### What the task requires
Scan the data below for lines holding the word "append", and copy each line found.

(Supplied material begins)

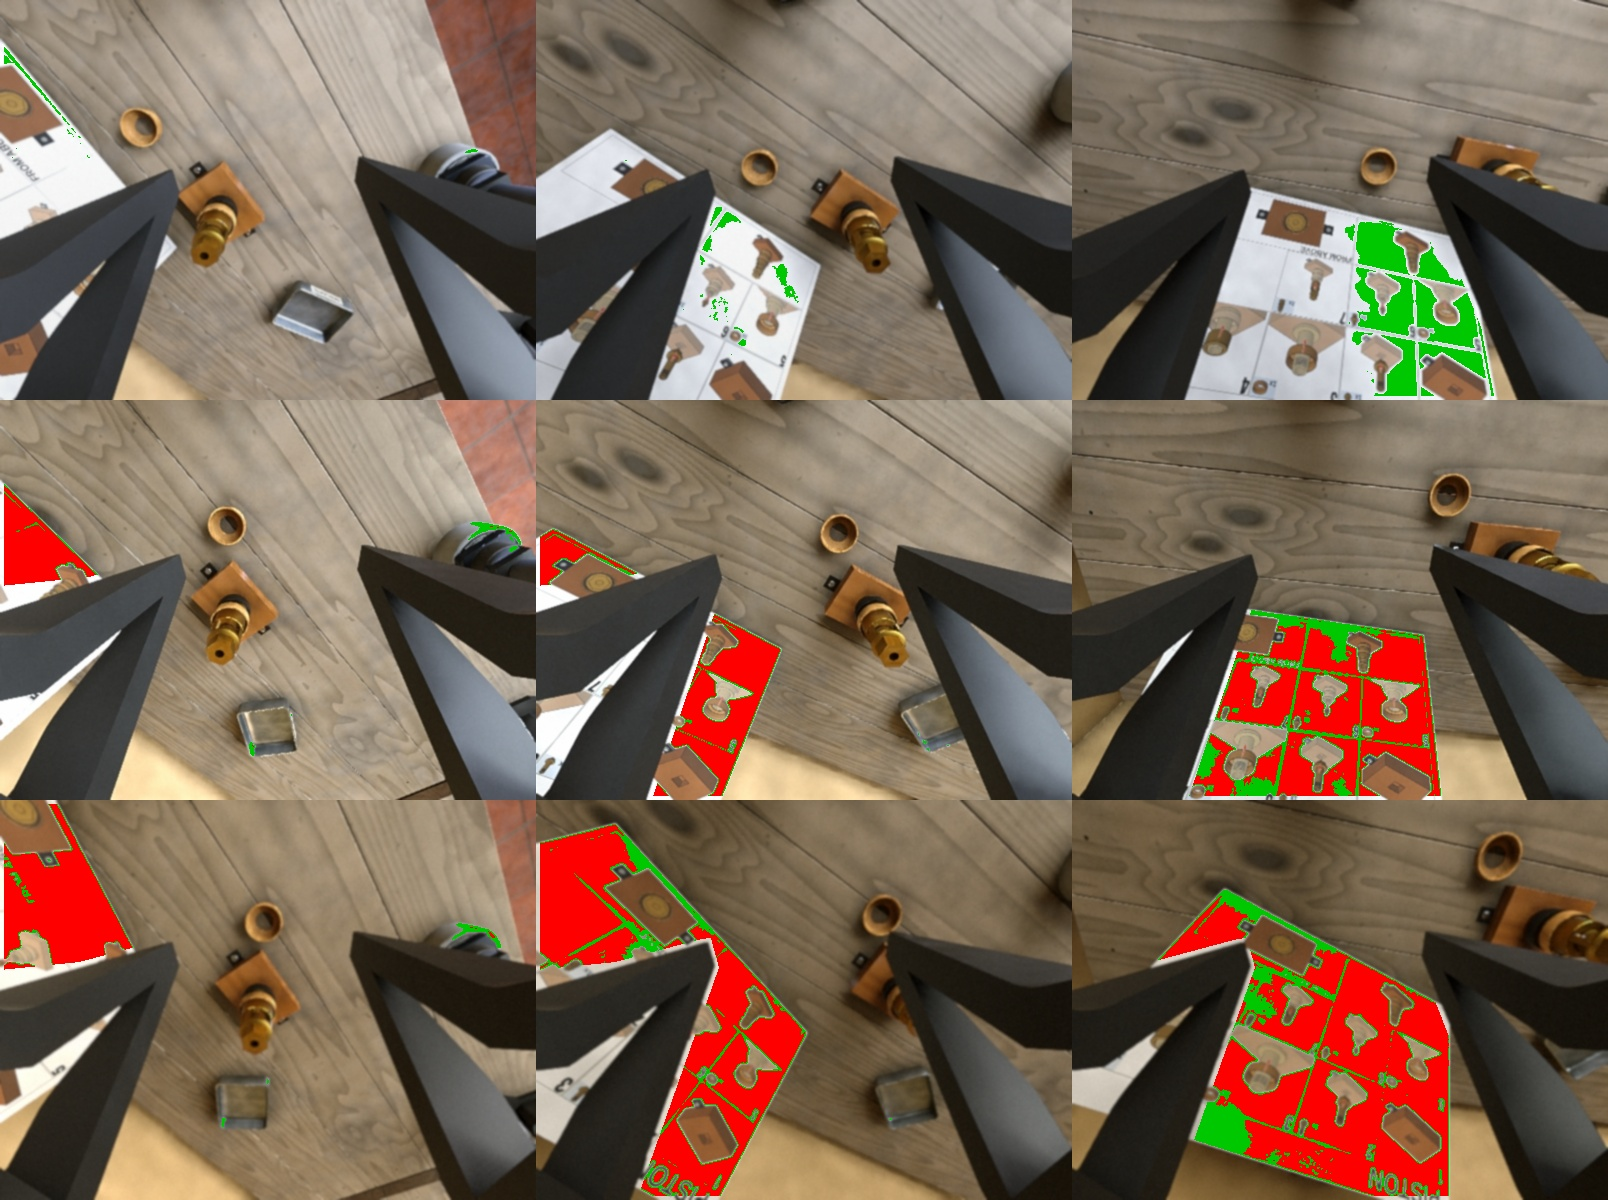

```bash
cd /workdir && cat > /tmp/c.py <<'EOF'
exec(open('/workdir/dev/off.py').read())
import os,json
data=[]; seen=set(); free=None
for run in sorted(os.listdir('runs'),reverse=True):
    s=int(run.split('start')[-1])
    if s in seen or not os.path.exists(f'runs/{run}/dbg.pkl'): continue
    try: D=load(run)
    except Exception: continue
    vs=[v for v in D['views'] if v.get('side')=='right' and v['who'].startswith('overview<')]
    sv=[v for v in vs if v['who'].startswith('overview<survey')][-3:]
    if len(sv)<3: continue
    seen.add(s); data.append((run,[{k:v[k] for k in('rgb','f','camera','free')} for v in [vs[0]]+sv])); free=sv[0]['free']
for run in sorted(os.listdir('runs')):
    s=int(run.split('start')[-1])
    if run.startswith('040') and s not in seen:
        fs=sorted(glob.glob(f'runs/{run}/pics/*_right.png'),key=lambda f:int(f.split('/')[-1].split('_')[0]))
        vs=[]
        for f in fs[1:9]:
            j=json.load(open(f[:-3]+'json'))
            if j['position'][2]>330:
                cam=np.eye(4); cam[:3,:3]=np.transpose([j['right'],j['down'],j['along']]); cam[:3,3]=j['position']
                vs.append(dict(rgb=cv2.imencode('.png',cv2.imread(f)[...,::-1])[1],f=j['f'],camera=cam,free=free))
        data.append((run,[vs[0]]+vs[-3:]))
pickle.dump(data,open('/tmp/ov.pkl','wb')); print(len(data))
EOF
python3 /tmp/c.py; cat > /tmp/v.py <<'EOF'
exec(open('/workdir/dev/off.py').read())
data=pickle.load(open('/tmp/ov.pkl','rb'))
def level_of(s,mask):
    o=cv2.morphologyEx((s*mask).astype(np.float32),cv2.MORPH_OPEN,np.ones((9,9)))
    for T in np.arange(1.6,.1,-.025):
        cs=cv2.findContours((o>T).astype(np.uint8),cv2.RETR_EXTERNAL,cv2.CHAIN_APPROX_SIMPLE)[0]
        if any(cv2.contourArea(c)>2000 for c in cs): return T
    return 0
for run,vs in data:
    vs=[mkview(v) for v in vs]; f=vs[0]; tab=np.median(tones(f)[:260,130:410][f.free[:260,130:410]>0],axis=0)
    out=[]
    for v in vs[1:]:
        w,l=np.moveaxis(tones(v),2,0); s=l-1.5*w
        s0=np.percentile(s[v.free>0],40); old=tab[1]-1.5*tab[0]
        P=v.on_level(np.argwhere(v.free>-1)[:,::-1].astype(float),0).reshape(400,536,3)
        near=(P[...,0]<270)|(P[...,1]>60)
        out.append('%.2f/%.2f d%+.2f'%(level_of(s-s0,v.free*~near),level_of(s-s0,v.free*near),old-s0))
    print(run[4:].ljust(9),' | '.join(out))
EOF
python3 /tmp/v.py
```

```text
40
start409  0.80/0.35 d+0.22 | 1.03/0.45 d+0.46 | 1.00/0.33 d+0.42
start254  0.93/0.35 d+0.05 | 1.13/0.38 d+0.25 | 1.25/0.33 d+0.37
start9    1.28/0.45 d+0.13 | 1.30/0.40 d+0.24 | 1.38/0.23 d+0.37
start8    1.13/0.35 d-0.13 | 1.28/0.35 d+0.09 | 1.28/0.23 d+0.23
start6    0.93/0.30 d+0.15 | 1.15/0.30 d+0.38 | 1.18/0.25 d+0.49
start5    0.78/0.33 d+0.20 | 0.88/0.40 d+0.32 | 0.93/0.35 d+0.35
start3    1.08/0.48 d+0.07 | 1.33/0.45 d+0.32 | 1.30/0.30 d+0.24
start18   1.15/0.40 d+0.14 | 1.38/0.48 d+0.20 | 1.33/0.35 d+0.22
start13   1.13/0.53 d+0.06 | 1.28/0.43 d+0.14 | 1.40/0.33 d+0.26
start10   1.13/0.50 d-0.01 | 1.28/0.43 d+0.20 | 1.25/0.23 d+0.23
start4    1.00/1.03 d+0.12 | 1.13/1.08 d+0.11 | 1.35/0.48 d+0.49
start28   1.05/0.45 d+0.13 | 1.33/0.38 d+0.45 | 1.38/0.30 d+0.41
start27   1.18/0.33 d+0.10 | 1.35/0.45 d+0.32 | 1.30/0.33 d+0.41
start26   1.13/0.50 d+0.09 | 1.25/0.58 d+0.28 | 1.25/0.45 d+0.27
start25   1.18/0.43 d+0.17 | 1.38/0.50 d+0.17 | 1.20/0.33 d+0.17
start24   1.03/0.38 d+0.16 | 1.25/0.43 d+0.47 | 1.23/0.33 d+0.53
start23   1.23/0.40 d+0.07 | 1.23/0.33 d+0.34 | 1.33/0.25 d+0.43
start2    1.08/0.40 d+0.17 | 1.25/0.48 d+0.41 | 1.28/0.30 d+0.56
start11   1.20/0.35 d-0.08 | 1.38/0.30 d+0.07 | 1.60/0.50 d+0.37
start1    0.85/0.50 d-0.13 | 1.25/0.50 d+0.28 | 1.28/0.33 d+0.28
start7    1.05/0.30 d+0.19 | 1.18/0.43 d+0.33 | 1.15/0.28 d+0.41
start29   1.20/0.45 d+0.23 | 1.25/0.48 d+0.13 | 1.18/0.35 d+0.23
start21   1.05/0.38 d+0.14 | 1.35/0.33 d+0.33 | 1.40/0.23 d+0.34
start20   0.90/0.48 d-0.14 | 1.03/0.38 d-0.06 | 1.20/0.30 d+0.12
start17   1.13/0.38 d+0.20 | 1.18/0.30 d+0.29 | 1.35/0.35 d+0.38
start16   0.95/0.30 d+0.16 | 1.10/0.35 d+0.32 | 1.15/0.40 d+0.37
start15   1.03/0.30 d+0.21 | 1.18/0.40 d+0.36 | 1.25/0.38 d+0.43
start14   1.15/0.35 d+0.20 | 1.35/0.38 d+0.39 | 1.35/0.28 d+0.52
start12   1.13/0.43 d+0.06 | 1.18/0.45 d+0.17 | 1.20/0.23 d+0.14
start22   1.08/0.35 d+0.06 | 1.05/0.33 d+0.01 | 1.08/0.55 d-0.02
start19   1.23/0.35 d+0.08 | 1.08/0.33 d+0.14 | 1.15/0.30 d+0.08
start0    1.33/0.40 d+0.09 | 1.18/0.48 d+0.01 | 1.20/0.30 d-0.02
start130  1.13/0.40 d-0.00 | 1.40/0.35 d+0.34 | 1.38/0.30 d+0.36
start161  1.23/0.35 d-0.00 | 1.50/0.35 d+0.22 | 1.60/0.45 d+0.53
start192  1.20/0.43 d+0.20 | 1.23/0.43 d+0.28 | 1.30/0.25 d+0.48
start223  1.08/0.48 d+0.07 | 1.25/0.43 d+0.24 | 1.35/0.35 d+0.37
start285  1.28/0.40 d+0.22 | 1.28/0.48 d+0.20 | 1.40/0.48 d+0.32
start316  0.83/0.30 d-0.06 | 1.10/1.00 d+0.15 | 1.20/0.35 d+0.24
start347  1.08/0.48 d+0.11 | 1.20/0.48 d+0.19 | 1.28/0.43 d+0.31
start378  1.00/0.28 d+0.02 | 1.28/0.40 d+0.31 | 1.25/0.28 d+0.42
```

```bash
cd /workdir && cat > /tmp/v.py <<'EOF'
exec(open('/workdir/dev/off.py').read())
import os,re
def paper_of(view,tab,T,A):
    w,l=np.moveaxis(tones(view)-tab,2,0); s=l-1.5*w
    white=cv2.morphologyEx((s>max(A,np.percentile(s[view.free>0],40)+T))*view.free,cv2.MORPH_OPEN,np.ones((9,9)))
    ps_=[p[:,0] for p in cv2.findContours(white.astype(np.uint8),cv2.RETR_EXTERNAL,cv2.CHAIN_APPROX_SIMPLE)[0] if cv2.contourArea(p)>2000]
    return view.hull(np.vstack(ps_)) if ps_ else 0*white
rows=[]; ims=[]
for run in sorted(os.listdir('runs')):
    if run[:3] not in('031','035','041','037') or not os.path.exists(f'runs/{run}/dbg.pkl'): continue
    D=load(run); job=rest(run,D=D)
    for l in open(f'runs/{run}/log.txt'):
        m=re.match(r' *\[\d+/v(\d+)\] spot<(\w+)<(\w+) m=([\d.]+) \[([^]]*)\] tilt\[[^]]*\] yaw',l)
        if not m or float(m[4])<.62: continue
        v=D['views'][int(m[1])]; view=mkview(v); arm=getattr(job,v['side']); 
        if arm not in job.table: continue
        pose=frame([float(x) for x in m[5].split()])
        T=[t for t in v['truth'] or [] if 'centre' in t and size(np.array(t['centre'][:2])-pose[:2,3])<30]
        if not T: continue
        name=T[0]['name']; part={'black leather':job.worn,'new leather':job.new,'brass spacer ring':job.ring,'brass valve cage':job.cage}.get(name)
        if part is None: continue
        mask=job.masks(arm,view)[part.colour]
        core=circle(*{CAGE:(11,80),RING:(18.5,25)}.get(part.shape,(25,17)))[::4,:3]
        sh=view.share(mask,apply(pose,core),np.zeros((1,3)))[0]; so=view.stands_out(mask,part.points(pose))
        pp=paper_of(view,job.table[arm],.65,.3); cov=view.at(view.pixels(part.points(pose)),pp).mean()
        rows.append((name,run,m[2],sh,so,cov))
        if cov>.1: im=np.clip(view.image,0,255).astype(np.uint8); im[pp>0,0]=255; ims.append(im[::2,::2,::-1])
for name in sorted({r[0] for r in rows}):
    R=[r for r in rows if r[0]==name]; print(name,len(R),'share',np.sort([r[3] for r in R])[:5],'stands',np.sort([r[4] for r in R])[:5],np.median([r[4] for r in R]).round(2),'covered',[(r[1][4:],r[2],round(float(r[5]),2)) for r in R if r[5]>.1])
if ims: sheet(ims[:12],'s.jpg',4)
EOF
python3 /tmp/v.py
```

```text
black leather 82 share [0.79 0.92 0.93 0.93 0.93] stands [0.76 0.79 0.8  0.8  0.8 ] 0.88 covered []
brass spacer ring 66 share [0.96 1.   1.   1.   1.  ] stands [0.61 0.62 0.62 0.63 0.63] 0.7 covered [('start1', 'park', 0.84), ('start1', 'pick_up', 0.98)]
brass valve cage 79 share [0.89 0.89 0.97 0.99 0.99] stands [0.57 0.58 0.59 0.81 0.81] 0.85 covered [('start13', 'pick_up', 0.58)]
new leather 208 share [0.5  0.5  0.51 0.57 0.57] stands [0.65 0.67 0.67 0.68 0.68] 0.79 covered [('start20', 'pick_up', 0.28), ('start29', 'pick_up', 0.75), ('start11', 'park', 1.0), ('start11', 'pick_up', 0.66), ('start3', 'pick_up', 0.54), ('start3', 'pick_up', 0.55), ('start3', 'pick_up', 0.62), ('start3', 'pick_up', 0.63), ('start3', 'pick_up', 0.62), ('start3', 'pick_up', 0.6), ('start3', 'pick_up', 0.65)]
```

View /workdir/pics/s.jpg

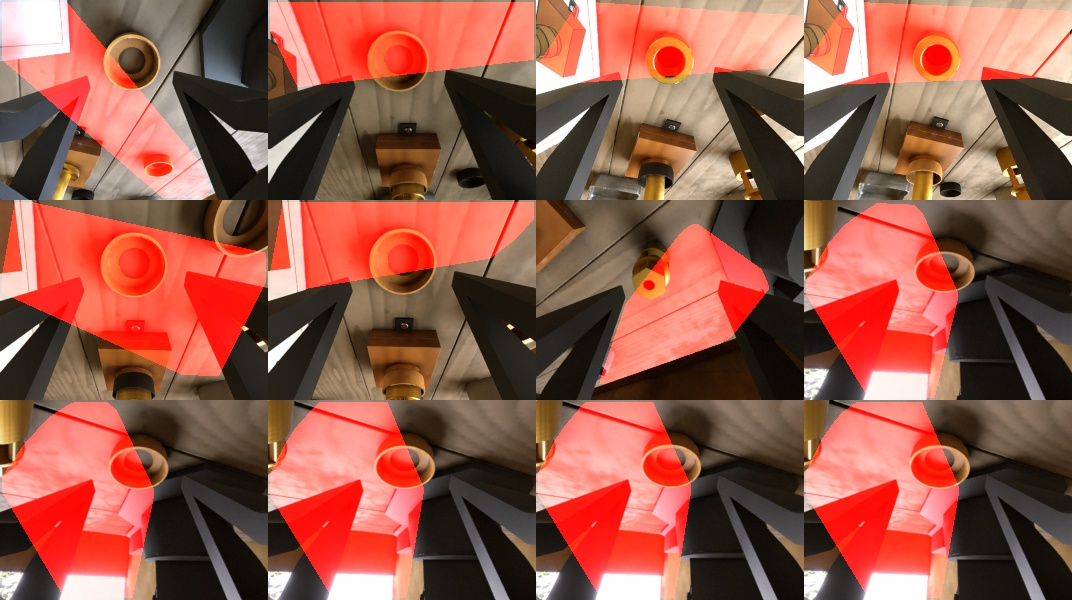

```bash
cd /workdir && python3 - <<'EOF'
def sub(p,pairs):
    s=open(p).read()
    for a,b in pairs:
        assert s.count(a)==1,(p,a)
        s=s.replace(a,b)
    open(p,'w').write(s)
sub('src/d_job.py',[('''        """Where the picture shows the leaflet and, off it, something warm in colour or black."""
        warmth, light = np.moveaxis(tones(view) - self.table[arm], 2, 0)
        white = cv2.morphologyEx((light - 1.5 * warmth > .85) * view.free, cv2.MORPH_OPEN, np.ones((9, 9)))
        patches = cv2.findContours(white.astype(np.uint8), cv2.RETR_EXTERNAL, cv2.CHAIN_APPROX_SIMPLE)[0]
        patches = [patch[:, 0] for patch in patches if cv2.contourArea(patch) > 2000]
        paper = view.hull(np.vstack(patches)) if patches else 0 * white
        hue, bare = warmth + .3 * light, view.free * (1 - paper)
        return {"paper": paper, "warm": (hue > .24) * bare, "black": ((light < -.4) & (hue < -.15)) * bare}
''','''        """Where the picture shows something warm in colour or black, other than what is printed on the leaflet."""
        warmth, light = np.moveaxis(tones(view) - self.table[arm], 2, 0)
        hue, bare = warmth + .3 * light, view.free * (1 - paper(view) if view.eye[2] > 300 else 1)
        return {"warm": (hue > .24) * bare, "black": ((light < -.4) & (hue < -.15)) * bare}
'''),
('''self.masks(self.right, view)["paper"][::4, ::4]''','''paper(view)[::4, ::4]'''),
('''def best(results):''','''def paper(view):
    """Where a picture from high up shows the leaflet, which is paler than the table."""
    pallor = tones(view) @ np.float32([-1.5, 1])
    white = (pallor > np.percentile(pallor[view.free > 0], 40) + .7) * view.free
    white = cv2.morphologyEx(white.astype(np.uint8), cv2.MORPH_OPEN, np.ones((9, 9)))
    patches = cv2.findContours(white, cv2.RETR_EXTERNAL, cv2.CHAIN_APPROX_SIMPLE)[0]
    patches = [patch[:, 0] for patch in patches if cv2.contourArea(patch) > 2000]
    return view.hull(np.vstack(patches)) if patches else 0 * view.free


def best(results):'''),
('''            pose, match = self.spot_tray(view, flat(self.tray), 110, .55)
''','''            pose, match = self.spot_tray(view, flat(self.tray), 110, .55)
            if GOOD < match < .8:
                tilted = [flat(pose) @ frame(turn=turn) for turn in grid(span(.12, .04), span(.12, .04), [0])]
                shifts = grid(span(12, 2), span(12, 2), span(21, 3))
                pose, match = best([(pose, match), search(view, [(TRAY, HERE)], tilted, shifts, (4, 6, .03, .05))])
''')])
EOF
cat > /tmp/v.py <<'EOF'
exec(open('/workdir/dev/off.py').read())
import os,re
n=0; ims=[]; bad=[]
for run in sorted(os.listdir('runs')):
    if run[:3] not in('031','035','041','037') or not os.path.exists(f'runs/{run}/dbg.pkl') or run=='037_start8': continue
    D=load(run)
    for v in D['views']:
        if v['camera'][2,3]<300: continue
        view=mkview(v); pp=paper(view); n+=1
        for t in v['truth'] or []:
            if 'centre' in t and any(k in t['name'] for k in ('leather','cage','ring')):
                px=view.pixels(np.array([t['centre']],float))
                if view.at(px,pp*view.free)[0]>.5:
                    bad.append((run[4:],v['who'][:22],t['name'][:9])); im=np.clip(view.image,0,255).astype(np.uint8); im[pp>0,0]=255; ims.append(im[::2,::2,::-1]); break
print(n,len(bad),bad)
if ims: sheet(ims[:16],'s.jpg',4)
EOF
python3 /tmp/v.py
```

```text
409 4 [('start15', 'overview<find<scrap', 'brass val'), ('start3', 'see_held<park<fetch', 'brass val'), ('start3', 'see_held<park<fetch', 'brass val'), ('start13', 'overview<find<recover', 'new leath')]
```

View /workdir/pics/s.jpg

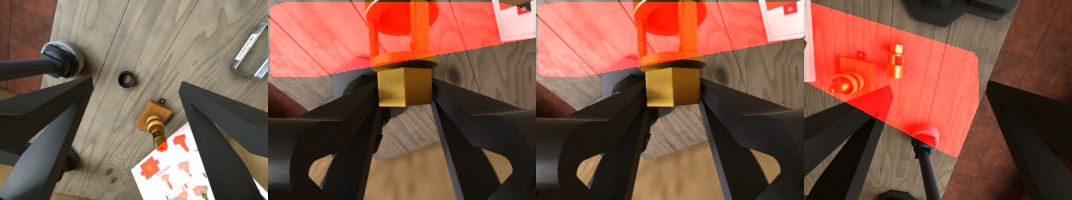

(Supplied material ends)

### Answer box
    seen.add(s); data.append((run,[{k:v[k] for k in('rgb','f','camera','free')} for v in [vs[0]]+sv])); free=sv[0]['free']
                vs.append(dict(rgb=cv2.imencode('.png',cv2.imread(f)[...,::-1])[1],f=j['f'],camera=cam,free=free))
        data.append((run,[vs[0]]+vs[-3:]))
        out.append('%.2f/%.2f d%+.2f'%(level_of(s-s0,v.free*~near),level_of(s-s0,v.free*near),old-s0))
        rows.append((name,run,m[2],sh,so,cov))
        if cov>.1: im=np.clip(view.image,0,255).astype(np.uint8); im[pp>0,0]=255; ims.append(im[::2,::2,::-1])
                    bad.append((run[4:],v['who'][:22],t['name'][:9])); im=np.clip(view.image,0,255).astype(np.uint8); im[pp>0,0]=255; ims.append(im[::2,::2,::-1]); break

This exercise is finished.